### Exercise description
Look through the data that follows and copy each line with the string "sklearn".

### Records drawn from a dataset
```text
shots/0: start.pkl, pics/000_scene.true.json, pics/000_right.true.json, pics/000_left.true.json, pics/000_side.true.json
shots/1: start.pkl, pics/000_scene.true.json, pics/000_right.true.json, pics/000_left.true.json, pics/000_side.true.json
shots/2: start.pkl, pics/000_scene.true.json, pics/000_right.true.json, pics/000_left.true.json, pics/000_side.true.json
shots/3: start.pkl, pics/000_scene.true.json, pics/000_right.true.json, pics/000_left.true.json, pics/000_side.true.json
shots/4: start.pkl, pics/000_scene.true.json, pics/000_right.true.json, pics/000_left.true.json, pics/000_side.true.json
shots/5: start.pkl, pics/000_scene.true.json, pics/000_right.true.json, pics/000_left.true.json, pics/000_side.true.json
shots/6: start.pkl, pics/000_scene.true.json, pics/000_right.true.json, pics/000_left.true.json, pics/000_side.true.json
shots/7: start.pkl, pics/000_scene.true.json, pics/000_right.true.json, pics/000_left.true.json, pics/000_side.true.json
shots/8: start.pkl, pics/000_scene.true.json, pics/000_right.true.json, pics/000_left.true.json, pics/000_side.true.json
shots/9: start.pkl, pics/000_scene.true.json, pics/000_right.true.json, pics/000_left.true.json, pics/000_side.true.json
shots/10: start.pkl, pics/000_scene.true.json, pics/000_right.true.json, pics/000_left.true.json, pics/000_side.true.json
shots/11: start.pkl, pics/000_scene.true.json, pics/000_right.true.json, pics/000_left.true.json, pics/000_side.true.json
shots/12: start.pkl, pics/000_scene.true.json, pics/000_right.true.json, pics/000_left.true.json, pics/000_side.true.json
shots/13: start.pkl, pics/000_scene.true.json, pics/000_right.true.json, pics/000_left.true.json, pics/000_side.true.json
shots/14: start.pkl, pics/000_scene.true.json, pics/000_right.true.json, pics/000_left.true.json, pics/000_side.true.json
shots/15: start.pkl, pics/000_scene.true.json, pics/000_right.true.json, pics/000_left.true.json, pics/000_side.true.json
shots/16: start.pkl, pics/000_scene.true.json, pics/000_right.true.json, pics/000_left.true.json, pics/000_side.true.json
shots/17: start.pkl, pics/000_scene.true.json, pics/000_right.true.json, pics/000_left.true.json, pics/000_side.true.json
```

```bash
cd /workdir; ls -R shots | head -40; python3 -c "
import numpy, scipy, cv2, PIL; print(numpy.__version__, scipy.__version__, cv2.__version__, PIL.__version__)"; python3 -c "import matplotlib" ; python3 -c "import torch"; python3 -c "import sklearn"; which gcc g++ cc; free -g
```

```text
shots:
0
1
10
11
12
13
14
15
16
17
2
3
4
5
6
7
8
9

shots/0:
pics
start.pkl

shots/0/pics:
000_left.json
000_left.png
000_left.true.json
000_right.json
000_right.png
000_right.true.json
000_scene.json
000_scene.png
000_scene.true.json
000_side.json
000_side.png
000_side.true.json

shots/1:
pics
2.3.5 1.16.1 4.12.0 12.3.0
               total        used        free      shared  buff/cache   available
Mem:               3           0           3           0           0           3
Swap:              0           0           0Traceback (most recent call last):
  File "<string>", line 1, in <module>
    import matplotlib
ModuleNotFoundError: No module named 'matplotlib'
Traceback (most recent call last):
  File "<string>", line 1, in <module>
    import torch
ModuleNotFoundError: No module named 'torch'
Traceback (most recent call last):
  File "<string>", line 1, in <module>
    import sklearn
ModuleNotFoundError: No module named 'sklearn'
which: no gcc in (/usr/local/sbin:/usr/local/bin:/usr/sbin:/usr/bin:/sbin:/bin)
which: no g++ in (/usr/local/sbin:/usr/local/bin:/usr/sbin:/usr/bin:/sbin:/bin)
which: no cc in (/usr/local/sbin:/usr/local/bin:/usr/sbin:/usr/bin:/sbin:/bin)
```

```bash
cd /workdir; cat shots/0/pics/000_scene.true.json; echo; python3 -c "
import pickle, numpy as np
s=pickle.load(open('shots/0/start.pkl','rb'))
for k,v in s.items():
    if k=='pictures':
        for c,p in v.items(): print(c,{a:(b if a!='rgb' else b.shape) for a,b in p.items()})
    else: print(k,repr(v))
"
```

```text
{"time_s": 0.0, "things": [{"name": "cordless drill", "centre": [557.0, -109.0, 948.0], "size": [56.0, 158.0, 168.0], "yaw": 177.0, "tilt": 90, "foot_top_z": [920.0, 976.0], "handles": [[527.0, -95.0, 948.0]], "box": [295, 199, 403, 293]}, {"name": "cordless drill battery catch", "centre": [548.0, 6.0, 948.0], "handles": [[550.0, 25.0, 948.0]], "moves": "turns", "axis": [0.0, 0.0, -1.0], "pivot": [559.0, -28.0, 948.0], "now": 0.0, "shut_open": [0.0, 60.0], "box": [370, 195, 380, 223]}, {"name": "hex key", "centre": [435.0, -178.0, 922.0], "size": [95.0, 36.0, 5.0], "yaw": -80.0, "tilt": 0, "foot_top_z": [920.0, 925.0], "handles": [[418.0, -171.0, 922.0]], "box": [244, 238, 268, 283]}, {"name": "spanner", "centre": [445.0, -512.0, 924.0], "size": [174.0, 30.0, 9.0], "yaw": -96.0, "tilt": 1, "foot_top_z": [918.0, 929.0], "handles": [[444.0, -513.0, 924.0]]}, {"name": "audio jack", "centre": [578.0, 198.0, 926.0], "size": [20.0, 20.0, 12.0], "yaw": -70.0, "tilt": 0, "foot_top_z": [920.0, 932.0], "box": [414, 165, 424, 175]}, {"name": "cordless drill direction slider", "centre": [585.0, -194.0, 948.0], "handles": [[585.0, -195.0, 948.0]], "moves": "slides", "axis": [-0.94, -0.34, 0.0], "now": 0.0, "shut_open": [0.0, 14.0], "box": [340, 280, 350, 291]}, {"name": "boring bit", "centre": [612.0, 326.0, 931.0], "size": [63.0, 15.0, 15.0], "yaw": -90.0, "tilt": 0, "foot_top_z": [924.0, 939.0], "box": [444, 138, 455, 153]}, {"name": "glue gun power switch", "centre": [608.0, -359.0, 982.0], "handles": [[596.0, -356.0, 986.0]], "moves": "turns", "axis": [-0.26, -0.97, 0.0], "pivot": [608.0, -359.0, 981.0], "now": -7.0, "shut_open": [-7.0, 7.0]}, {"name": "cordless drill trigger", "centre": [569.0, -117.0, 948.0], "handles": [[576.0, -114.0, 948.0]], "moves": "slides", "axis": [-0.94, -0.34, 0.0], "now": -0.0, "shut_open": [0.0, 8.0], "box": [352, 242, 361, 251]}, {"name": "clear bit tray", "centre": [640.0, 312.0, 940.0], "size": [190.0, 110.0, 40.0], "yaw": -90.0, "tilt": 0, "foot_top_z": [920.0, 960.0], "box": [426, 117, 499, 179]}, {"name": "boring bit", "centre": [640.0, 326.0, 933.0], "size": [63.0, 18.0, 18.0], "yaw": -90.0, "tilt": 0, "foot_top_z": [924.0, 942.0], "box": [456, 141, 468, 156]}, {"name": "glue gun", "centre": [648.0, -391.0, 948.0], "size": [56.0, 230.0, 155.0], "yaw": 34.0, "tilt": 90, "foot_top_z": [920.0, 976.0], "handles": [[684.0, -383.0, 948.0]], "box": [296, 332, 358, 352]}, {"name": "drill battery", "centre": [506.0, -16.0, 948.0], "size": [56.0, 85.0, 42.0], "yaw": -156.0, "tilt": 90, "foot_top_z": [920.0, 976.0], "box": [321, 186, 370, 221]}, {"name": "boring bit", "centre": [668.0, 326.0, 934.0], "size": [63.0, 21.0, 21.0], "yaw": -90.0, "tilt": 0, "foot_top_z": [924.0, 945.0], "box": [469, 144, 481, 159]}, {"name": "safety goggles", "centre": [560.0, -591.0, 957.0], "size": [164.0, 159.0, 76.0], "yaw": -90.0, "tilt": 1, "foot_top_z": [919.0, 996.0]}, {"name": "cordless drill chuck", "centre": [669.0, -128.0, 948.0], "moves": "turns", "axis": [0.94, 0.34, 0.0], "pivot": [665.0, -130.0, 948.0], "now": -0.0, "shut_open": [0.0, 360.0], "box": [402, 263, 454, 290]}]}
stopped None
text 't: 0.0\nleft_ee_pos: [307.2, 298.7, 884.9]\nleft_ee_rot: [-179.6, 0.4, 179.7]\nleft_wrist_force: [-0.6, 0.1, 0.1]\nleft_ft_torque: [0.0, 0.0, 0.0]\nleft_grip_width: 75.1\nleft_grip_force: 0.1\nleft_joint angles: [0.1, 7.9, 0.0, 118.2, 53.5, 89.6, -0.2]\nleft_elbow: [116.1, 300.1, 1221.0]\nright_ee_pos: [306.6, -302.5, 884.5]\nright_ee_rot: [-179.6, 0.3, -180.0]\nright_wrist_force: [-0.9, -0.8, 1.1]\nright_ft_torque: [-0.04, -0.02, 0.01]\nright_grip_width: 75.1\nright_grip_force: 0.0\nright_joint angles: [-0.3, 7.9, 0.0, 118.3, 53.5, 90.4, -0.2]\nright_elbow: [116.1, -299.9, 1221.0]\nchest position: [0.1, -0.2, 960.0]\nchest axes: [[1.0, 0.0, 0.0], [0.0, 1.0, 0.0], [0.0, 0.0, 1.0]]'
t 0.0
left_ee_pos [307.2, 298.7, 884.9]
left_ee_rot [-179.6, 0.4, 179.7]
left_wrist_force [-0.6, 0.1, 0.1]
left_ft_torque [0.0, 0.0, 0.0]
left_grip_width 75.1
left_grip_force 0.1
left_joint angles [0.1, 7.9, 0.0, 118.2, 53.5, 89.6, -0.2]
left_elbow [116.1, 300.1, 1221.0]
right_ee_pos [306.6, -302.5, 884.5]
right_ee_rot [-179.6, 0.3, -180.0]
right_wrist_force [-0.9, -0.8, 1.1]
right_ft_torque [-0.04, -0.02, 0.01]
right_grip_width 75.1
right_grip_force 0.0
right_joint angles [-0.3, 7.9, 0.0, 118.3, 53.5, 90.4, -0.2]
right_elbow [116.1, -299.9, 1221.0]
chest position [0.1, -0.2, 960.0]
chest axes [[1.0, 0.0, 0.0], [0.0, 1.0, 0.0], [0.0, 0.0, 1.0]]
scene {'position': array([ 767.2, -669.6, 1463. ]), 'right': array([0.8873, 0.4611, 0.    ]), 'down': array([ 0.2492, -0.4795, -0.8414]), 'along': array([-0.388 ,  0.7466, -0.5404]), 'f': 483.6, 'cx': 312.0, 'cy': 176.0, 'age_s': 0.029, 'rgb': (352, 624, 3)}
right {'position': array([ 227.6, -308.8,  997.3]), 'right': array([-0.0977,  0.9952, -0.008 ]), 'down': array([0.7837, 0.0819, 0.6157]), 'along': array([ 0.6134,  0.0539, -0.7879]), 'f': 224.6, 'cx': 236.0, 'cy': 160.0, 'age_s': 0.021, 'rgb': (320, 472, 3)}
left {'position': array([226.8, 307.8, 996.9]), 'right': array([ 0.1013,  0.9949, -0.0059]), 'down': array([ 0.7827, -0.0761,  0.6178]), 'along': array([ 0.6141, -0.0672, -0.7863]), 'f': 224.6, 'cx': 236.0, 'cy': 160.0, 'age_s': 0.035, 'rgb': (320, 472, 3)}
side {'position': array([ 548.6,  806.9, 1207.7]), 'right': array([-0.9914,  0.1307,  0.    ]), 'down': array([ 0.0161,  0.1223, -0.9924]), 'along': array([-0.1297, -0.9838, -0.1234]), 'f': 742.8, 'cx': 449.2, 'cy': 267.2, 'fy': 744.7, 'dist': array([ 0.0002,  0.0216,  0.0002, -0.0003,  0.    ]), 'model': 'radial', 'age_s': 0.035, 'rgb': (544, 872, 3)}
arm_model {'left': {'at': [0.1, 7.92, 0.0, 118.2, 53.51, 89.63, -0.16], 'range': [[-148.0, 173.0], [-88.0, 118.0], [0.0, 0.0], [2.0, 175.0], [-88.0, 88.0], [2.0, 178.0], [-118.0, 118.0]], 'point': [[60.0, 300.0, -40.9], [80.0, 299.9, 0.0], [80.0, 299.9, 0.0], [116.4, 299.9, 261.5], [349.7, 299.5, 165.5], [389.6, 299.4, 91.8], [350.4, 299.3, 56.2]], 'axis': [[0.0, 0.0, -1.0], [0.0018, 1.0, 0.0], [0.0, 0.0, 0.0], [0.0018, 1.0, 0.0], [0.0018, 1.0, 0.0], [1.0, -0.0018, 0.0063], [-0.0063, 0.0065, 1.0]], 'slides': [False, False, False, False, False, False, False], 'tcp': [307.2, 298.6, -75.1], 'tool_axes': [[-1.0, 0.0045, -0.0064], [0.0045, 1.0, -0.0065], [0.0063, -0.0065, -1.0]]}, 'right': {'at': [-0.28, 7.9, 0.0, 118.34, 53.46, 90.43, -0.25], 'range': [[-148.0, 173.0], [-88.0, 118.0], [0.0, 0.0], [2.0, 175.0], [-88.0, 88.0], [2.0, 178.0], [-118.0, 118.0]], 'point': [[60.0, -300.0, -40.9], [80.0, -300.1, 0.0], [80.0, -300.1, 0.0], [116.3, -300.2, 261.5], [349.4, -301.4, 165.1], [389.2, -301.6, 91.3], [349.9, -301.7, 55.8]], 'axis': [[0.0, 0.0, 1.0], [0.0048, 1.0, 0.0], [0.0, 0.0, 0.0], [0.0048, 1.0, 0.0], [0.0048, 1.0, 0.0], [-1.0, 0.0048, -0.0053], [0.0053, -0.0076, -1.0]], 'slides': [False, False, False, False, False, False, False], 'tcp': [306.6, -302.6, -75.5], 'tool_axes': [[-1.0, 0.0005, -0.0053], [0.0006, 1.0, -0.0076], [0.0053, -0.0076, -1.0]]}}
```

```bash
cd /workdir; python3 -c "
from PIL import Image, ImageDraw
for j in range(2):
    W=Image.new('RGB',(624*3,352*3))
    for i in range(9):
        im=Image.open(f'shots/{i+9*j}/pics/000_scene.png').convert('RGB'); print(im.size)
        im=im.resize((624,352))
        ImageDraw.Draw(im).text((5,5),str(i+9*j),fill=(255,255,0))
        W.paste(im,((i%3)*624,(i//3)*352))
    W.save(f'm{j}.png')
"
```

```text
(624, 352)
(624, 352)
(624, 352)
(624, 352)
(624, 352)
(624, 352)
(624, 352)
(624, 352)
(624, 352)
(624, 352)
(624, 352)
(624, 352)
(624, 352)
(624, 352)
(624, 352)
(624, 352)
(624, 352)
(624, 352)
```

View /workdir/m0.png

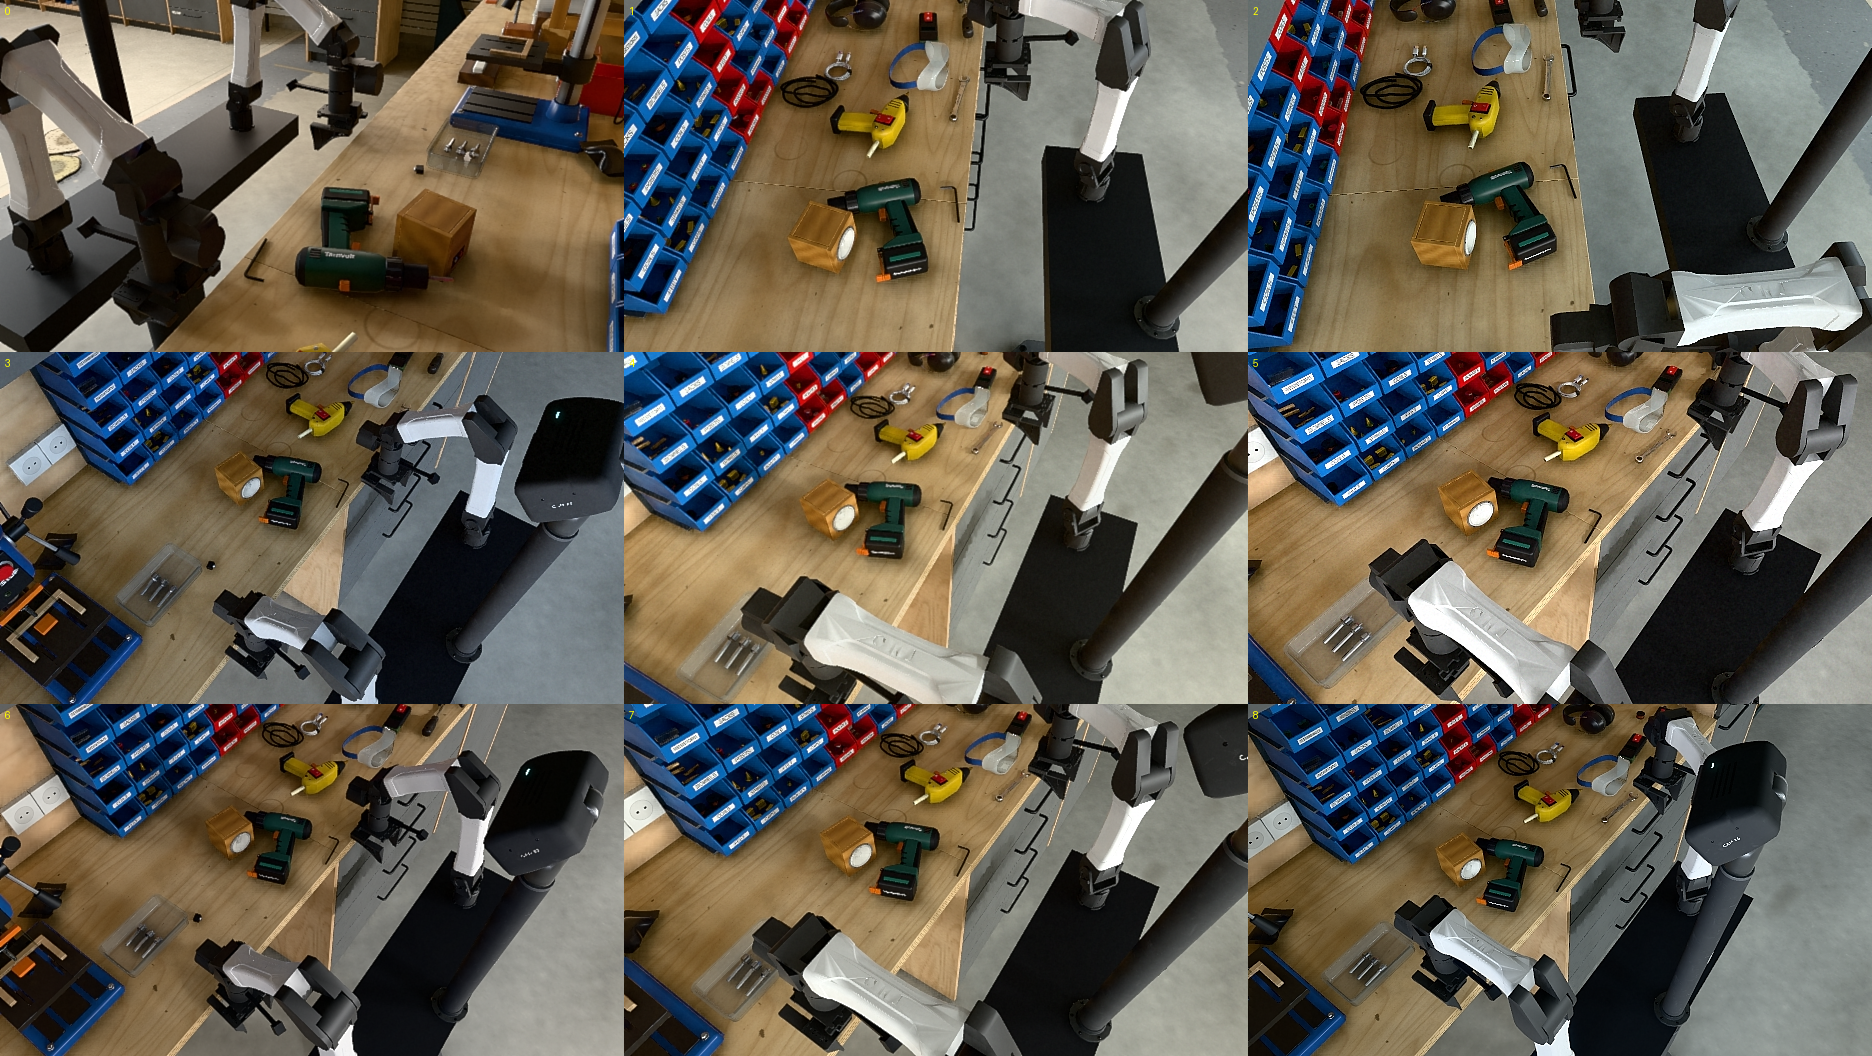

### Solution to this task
import numpy, scipy, cv2, PIL; print(numpy.__version__, scipy.__version__, cv2.__version__, PIL.__version__)"; python3 -c "import matplotlib" ; python3 -c "import torch"; python3 -c "import sklearn"; which gcc g++ cc; free -g
    import sklearn
ModuleNotFoundError: No module named 'sklearn'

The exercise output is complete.